An erster Stelle wäre da allerdings das eigentliche Zentrum der Stadt, ein Ort von nahezu mystischem Rang: das in der Homberger Straße gelegene Hopfenhaus, eine altgediente, schon zu Resopalzeiten betriebene Stätte bürgerlichen Trunkes, in der eine resolute, von ihren Gästen nur liebevoll "Witwe Bolte" genannte Wirtin seit Jahrzehnten regierte. Ab vier Uhr nachmittags standen am Holztresen Arbeiter, Handwerker, Angestellte, Beamte, Staatsanwälte, Rentner und andere verdiente Kräfte des Stadtlebens beieinander. Für zwei, drei Stunden tranken sie jeweils etwa 17 Gläser Bier bis "Deckel auf". Denn Witwe Bolte, die ihr Trinkgeld meist dem auf der Theke stehenden kleinen Holzschiff des Seenotrettungsdienstes überantwortete, zapfte nach alter niederrheinischer Art: Ist nur noch ein Boden Bier im Glase, kommt sofort und rapido ein neues - solange der Gast nicht widerspricht; will oder kann er nicht mehr, legt er den Bierdeckel drauf.

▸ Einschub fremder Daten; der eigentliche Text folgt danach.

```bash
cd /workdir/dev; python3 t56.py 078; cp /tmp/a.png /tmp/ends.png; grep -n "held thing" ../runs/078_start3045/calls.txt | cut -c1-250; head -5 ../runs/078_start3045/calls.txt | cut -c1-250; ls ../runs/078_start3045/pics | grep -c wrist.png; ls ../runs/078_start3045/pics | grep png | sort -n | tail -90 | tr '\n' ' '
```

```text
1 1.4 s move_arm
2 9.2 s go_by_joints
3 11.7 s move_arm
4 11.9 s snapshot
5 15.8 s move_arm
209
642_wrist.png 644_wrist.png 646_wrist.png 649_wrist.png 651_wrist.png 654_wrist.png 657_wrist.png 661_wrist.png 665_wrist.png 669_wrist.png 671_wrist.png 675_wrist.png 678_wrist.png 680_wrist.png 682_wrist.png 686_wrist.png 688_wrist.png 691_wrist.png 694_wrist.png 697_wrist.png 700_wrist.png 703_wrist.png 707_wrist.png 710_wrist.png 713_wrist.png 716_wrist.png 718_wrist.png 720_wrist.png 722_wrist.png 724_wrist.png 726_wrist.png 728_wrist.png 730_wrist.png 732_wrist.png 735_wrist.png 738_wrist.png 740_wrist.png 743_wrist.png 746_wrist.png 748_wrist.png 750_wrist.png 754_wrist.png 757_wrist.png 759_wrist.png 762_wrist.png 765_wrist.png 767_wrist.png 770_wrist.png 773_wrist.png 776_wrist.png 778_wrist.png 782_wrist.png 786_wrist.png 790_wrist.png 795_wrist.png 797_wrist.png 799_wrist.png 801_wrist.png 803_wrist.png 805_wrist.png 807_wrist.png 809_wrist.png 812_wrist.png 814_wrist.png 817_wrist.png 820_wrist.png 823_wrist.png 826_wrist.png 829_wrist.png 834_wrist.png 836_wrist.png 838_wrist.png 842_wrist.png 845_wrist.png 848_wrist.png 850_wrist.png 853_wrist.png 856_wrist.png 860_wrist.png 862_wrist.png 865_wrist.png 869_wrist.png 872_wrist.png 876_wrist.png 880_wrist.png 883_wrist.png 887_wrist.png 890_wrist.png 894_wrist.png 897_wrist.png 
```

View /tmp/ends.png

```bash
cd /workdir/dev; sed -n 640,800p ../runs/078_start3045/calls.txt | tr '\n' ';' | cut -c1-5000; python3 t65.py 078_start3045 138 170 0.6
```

Nie durfte es dem Gast an Bier mangeln, sei's am regional althergebrachten und weiblichen Alt, sei's am vermeintlich moderneren und männlichen Pils. Während in der darüberliegenden Etage der lokale Fußballverband sein oft beklagtes Unwesen trieb und Schiedsrichter für die Wochenendpartien der Kreisklassen zuteilte, wurden im Schankraum nicht nur die Geschäfte des "Sparklubs" verhandelt, sondern vor allem die hiesigen Zustände: "De' Hein, de' kommt gar nich' mehr. Wat macht de' für Spökes? Is' der wieda im Krankenhaus?" - "Im Krankenhaus hab' ich g'rade 'nen holländischen Lastwagenfahrer verhaftet, weil der auf der Autobahn gewendet hat. Volltreffer: eine tote Frau".

Kurz vor sechs Uhr endlich sprang die Tür auf, und das Ereignis selbst betrat die Gaststätte: "Tach zusammen!" Otto Bolte schlurfte herein. Ein Denk-, ja Mahnmal von einem Wirt, mit einem Bauch in Bierfaßgröße, den seine Gäste unter Hallogeschrei begrüßten, während er still kopfnickend die Huldigungen entgegennahm. Ein Mann, ein Raum. Zunächst bedachte Otto Bolte seine Frau mit einem liebevollen Kuß, dann übernahm er die Macht hinterm Tresen, und die Welt war endgültig gerettet. Nie zapfte einer schöner und schneller Bier - bis vor einiger Zeit die schreckliche, tieftraurige Nachricht in der Stadt verbreitet wurde: Bolte tritt von seinem Amt zurück und nimmt die ewige Witwe mit in den Ruhestand.

Und wo war er, der Aufschrei des Entsetzens? Dem sonst so verquakten Moerser verschlug es die Stimme. Nie mehr Hopfenhaus, die letzte Insel inmitten des Sumpfes ist untergegangen, der Tresen auf ewig verwaist. Otto und die Witwe Bolte - all ihre Geschichten werden verloren sein in der Zeit wie Tränen im Regen.

Michael Ringel lebt in Berlin und ist Redakteur der Wochenzeitung Freitag.